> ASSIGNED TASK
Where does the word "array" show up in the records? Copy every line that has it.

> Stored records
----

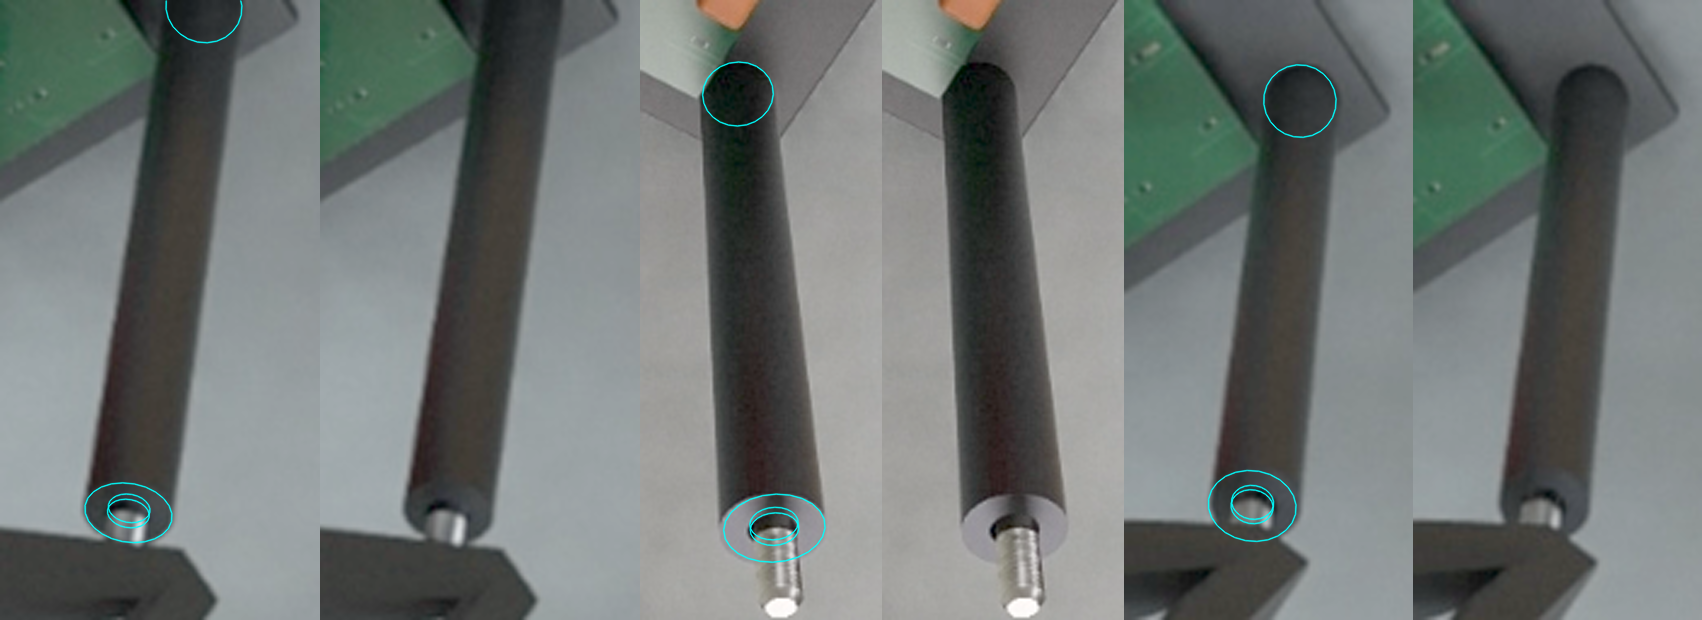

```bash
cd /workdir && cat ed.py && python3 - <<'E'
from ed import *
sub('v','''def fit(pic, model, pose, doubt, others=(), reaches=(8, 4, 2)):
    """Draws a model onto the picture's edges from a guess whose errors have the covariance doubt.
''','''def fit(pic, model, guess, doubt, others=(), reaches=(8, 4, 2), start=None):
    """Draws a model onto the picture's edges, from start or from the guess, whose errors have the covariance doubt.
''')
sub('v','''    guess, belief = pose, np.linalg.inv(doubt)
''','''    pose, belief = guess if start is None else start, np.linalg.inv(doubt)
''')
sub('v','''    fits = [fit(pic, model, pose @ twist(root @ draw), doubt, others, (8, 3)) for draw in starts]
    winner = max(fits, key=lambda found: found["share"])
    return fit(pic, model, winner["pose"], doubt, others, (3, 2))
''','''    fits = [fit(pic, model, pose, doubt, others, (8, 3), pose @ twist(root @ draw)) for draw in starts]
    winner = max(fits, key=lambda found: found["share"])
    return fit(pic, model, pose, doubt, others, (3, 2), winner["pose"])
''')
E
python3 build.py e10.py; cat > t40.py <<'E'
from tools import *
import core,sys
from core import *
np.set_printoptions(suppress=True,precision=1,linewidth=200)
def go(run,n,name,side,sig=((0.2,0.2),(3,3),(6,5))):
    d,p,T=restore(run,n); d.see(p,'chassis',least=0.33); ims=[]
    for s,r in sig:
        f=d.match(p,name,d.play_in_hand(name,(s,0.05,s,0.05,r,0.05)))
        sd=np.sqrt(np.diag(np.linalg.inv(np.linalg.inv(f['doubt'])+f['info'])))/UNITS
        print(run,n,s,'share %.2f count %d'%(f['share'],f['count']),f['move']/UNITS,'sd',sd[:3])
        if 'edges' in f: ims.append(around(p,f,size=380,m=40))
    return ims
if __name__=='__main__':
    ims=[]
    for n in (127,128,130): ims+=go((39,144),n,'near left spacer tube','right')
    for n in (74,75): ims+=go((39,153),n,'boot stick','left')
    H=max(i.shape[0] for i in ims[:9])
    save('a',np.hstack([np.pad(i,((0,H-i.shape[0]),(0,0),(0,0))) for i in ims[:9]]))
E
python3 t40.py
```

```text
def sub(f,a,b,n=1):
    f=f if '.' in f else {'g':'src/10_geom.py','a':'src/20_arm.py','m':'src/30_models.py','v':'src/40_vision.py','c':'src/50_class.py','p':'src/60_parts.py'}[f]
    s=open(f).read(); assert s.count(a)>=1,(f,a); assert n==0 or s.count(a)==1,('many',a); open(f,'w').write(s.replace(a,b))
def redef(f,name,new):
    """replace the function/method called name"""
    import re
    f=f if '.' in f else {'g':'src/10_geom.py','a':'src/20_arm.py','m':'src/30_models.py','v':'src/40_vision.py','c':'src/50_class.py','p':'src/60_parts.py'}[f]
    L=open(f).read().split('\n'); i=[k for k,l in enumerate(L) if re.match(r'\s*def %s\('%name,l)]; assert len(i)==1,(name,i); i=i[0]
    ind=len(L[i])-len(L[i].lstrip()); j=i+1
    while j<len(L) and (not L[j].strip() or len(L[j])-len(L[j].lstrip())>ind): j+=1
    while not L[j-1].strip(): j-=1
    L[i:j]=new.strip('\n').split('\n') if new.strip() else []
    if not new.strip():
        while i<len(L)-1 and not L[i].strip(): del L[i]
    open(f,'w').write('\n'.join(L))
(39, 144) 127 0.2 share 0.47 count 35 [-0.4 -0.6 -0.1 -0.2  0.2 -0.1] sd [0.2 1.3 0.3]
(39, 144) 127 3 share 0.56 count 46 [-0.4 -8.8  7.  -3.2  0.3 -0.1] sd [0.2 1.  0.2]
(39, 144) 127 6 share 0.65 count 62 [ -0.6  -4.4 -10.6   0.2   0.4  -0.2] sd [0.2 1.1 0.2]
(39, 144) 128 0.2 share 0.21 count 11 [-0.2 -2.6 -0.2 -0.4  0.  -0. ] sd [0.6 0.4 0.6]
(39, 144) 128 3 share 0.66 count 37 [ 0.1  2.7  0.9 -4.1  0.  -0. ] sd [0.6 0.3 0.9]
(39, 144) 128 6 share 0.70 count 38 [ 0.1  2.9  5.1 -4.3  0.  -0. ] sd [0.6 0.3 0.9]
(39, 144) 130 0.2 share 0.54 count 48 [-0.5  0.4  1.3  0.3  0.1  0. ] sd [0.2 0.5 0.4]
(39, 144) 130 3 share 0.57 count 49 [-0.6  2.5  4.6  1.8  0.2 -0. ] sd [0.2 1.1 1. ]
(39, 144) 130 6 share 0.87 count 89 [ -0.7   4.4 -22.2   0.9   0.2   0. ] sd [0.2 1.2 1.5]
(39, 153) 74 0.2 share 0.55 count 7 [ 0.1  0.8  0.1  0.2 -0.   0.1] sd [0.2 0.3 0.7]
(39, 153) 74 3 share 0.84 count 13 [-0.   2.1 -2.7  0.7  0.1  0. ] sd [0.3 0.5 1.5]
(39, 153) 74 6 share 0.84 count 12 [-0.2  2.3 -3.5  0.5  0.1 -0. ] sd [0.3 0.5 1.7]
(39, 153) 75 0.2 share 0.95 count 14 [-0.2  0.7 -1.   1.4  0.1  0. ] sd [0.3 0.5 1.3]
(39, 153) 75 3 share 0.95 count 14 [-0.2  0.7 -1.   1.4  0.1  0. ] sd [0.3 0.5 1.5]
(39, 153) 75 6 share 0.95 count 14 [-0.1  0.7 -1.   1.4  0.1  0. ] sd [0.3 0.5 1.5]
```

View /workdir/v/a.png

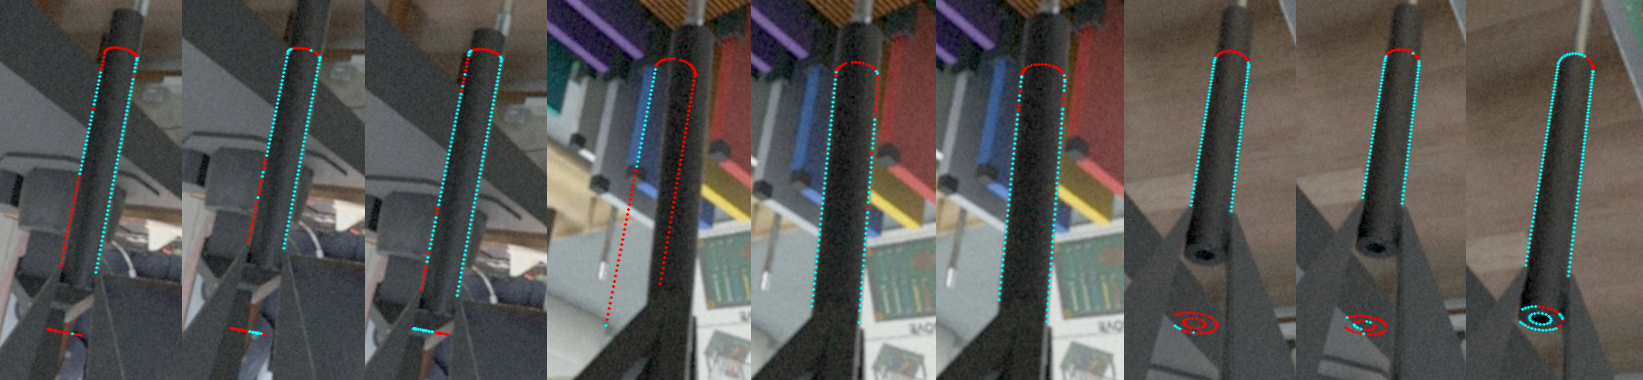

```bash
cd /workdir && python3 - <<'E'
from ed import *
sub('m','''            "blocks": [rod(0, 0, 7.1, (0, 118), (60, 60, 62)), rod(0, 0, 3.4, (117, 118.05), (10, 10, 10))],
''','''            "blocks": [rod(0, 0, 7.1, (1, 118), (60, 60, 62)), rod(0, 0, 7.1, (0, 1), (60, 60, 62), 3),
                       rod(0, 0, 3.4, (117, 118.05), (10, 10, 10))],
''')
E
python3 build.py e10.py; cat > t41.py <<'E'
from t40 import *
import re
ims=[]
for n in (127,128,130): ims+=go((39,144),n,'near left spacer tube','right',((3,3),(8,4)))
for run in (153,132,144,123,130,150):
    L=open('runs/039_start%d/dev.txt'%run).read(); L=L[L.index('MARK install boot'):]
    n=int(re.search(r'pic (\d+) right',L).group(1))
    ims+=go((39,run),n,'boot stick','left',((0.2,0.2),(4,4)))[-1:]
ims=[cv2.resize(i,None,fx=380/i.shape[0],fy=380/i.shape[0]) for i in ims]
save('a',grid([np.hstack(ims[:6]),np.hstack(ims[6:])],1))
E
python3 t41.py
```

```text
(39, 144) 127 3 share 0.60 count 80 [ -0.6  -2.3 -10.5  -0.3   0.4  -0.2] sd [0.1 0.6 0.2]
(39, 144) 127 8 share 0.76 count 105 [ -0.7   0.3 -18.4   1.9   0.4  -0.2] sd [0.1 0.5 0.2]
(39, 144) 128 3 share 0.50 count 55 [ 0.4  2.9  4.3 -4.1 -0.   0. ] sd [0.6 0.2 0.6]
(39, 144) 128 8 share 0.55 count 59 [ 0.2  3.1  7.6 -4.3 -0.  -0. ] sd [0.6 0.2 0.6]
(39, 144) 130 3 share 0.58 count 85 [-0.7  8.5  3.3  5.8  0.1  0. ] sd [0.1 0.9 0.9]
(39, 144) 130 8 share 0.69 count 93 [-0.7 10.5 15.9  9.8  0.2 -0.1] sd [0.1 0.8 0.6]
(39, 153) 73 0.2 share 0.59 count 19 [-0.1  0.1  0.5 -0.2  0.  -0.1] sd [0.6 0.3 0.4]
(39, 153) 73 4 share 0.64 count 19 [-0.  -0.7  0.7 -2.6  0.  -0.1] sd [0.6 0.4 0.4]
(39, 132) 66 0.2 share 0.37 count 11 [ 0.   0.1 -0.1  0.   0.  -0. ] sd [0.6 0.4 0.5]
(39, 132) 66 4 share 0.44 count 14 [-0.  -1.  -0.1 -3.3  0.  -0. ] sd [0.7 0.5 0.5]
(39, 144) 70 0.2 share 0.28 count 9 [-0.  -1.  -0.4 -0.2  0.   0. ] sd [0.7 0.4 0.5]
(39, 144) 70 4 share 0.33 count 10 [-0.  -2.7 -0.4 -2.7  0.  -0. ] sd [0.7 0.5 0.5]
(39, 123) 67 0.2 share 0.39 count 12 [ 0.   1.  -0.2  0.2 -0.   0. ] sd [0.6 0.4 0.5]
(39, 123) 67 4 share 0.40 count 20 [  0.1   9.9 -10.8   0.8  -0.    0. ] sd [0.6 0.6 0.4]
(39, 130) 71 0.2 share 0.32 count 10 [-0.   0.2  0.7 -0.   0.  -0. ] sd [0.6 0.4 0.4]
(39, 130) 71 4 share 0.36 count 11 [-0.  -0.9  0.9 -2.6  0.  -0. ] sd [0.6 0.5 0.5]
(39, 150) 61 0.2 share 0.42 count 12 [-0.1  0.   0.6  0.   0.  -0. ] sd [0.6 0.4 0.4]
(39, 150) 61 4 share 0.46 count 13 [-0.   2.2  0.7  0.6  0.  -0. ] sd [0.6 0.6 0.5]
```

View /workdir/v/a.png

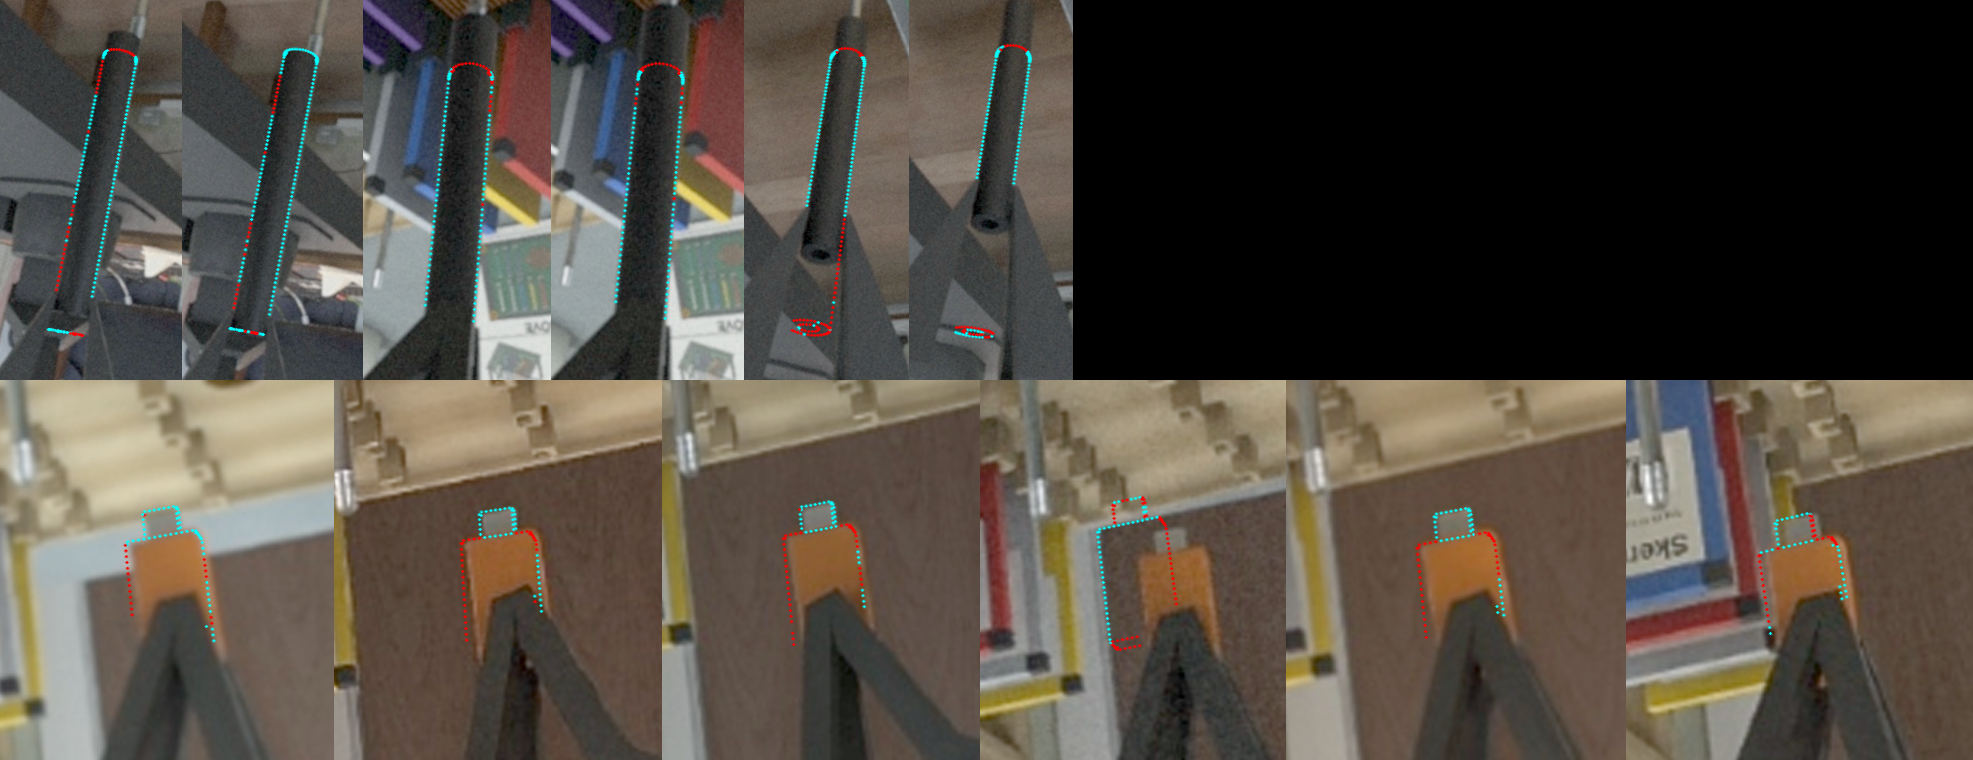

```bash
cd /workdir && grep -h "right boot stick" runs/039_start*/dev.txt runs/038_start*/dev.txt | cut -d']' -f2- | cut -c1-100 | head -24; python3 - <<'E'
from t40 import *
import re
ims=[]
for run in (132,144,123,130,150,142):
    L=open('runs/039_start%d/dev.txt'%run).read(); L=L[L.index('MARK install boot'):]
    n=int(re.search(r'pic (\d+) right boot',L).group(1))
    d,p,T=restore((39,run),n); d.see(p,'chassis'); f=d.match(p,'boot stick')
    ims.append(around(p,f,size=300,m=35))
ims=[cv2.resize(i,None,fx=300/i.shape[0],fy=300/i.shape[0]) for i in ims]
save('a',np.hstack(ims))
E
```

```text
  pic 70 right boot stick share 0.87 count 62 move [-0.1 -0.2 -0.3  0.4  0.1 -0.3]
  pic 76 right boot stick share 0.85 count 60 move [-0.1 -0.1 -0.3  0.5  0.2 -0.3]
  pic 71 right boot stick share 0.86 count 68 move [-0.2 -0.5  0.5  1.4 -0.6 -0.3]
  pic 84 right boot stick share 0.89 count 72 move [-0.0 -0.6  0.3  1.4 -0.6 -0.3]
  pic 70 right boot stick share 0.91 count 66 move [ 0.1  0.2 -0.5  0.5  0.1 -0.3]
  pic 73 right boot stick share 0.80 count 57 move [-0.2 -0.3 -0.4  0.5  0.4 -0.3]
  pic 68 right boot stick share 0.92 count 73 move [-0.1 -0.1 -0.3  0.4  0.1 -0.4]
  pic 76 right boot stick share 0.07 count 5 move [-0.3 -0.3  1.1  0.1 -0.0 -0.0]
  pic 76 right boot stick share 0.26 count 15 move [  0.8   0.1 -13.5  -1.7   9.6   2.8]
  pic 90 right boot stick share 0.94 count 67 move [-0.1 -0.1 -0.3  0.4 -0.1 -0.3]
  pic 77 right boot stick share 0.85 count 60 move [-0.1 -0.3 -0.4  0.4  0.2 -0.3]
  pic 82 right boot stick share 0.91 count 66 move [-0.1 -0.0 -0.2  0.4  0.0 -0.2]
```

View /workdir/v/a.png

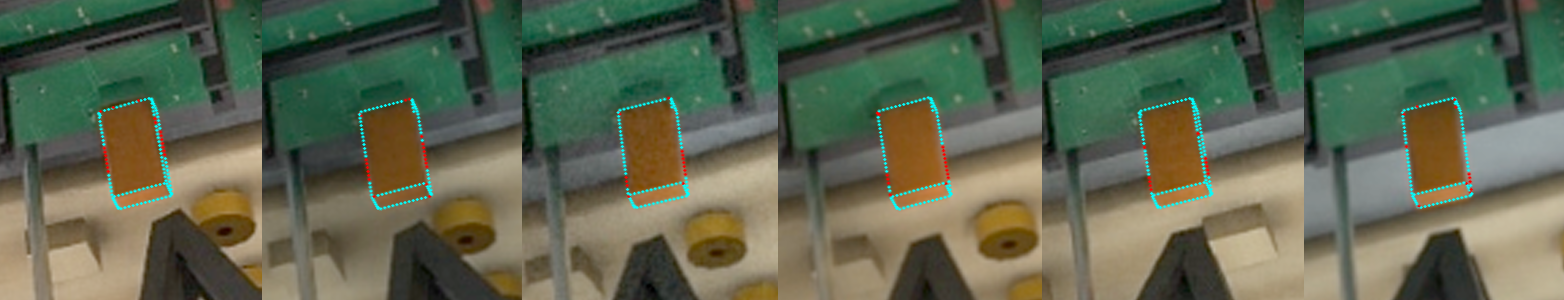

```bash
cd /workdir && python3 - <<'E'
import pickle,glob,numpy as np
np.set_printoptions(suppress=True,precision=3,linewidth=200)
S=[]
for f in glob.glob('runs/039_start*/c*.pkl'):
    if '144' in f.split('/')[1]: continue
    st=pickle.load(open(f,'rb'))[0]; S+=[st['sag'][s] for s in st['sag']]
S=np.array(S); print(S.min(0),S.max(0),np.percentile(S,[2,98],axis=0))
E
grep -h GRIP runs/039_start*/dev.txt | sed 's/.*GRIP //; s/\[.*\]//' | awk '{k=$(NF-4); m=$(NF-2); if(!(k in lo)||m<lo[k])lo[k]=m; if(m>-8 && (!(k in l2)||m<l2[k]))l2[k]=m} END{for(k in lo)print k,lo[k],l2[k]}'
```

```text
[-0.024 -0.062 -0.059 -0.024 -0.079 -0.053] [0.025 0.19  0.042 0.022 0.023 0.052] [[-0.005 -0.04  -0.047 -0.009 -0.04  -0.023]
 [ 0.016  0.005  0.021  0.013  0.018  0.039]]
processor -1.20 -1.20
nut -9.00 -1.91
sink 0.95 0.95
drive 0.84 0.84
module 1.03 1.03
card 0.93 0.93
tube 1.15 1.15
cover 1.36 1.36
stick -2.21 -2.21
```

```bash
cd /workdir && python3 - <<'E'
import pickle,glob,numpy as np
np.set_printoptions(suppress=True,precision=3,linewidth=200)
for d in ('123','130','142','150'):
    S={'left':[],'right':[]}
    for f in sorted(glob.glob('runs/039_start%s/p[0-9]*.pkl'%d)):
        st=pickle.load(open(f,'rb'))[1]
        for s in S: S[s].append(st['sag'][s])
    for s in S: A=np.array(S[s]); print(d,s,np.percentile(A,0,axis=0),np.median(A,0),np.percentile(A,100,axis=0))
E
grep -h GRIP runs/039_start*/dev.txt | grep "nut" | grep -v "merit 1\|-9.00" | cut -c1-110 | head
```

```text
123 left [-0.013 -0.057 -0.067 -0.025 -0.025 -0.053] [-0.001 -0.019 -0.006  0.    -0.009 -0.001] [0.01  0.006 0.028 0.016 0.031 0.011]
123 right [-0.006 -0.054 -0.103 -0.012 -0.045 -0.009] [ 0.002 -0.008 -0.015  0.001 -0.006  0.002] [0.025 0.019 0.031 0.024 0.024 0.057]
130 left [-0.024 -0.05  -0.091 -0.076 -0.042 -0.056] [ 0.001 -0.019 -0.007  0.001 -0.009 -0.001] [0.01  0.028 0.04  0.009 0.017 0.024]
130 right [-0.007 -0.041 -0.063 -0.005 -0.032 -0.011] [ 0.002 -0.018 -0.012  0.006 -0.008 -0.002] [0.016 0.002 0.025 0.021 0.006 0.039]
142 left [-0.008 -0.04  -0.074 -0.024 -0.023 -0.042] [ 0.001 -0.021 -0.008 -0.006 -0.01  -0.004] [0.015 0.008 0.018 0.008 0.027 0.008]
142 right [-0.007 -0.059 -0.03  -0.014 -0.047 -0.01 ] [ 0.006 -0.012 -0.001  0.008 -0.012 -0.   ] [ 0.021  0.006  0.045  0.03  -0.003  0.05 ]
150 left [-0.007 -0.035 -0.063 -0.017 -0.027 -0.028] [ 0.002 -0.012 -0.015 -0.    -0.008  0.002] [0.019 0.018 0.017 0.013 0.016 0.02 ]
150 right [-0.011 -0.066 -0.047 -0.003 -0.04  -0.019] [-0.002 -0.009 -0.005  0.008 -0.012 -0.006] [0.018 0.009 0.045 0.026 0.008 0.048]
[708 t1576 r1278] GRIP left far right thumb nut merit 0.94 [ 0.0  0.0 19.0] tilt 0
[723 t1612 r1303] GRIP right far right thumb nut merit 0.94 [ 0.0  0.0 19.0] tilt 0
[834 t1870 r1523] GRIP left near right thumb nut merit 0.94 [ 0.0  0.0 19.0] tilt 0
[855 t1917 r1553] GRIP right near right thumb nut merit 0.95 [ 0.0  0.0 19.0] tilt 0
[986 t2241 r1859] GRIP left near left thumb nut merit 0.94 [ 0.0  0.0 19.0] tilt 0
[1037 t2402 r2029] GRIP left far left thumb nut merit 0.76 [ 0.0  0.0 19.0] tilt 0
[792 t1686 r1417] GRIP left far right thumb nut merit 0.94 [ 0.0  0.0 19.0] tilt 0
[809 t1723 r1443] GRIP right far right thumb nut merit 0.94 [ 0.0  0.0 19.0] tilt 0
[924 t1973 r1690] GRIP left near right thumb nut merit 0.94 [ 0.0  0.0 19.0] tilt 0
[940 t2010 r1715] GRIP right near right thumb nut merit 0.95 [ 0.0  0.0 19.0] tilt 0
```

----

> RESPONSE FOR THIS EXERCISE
S=np.array(S); print(S.min(0),S.max(0),np.percentile(S,[2,98],axis=0))
    for s in S: A=np.array(S[s]); print(d,s,np.percentile(A,0,axis=0),np.median(A,0),np.percentile(A,100,axis=0))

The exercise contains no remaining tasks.